Many Republican lawmakers want to keep it that way, even as COVID-19 cases spike in unvaccinated pockets of the country, largely because of the delta variant.
Starting last year, mostly GOP state legislators in nearly every state proposed hundreds of bills to either specifically preclude the use of proven public health measures or more broadly tie the hands of state and local health officials, and governors, in a public health crisis.
At least 20 states have approved laws sharply curtailing health agencies’ emergency powers to invoke restrictions such as quarantines, mask wearing, business closures and vaccine mandates.
Many of the new laws also limit the duration of public health emergencies, require legislative approval to declare or continue emergency status, and prohibit state and local governments from issuing public health safeguards without oversight by elected officials.
Some of the new laws face legal challenges. In Kentucky, for example, the state Supreme Court earlier this month temporarily halted new state laws limiting executive branch public health authority. Experts expect other Republican-backed laws challenging public health emergency powers to end up in court too.

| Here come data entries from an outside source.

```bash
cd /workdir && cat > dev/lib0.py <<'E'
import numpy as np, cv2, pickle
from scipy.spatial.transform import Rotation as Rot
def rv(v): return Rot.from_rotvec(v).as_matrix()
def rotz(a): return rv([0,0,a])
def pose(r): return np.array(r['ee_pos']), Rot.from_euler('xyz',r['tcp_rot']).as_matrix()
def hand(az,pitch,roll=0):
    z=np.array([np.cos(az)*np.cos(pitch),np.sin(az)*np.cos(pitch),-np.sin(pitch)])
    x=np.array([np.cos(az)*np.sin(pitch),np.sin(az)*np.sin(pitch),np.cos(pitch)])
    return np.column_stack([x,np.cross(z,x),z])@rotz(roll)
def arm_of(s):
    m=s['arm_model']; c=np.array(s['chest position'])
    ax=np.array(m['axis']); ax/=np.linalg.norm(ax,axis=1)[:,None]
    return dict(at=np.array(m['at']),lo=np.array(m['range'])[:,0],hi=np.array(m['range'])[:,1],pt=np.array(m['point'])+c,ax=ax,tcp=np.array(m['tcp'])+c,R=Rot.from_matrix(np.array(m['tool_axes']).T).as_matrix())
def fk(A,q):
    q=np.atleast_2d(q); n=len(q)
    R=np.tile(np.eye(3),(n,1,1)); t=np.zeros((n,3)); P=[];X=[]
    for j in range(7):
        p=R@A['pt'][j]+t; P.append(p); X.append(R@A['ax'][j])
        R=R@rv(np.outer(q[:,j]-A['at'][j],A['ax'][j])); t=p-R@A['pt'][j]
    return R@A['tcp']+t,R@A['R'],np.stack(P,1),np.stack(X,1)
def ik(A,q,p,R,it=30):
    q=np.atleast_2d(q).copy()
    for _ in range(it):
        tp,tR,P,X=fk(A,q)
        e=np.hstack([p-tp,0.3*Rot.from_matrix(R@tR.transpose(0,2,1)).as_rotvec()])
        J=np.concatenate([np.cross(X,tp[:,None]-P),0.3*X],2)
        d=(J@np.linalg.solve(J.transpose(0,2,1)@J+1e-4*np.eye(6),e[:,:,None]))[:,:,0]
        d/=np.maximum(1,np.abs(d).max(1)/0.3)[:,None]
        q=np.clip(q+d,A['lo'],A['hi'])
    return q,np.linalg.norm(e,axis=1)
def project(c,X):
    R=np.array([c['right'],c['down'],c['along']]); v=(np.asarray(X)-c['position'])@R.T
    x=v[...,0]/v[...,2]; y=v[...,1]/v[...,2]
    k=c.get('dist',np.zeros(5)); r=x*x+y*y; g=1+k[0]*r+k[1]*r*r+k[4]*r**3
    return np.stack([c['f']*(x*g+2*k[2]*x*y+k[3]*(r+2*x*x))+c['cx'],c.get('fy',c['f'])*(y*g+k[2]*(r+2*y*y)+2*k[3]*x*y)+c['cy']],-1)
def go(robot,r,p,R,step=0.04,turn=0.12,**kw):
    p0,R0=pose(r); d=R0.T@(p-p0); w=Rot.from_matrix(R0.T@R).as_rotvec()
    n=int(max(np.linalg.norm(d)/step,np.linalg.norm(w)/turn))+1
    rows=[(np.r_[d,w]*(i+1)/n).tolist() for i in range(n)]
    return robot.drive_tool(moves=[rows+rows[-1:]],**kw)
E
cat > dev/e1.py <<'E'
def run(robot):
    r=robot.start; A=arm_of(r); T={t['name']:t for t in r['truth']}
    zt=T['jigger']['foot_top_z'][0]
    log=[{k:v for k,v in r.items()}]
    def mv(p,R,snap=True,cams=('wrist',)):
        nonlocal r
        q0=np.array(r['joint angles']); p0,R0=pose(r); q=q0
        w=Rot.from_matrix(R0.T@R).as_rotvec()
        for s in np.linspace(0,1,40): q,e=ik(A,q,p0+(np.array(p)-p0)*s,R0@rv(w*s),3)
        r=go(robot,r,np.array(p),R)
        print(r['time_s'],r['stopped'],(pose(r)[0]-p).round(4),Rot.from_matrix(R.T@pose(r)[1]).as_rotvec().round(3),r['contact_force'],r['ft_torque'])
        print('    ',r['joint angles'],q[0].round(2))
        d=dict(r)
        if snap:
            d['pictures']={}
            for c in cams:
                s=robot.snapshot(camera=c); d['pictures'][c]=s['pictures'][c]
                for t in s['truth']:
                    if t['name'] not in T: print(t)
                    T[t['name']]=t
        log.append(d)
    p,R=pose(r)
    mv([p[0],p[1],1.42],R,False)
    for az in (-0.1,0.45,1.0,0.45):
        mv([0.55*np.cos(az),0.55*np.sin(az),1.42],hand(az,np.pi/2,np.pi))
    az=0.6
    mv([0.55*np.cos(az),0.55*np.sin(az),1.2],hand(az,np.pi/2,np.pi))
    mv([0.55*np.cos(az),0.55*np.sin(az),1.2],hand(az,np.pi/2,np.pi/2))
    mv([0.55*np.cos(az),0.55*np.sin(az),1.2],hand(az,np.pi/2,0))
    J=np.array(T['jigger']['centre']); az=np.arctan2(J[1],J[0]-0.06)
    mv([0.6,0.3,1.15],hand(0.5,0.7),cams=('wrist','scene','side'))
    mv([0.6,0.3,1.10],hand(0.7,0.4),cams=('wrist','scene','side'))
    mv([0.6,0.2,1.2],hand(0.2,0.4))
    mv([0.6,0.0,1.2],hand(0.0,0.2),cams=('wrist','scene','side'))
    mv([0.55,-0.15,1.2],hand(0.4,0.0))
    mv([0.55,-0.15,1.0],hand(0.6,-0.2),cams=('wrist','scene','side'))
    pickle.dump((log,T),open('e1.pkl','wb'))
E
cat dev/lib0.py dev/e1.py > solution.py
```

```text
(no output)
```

If the laws are upheld, public health officials and legal experts warn, these measures will hinder state and local health agencies’ ongoing efforts to stanch COVID-19 transmission. And many of the statutes could prevent public health officials from acting swiftly in the next epidemic or natural disaster.
“I’ve never seen an infectious disease politicized to the same extent that COVID-19 has been. Virtually every neutral public health measure from masking, to distancing and now vaccines has been politicized,” said Lawrence Gostin, an international health law professor at Georgetown University.
Gostin was instrumental in updating and bolstering state public health laws after the Sept. 11 terrorist attacks to address emerging public health threats, including bioterrorism, infectious diseases and civilian mass casualties.
“What state lawmakers are doing now,” he said, “is very unwise, because in the middle of a pandemic, public health officials need to act quickly, flexibly and decisively. As we have more variants, epidemiological conditions will change. But these laws are cast in stone so no matter what happens on the ground, public health officers will be prevented from doing their jobs.”
Republican state lawmakers argue that governors and other executive branch officials went too far with pandemic-related restrictions, and they want to alter public health laws to curb such moves in the future.
During the debate over the public health bill in Ohio, for example, Republican state Sen. Rob McColley told The Columbus Dispatch, “Essentially, we’ve granted the governor’s office and the [Ohio] Department of Health lawmaking authority that it simply does not have under our constitution … The bill would simply put in place checks and balances that as we’ve seen over the past year are absolutely necessary.”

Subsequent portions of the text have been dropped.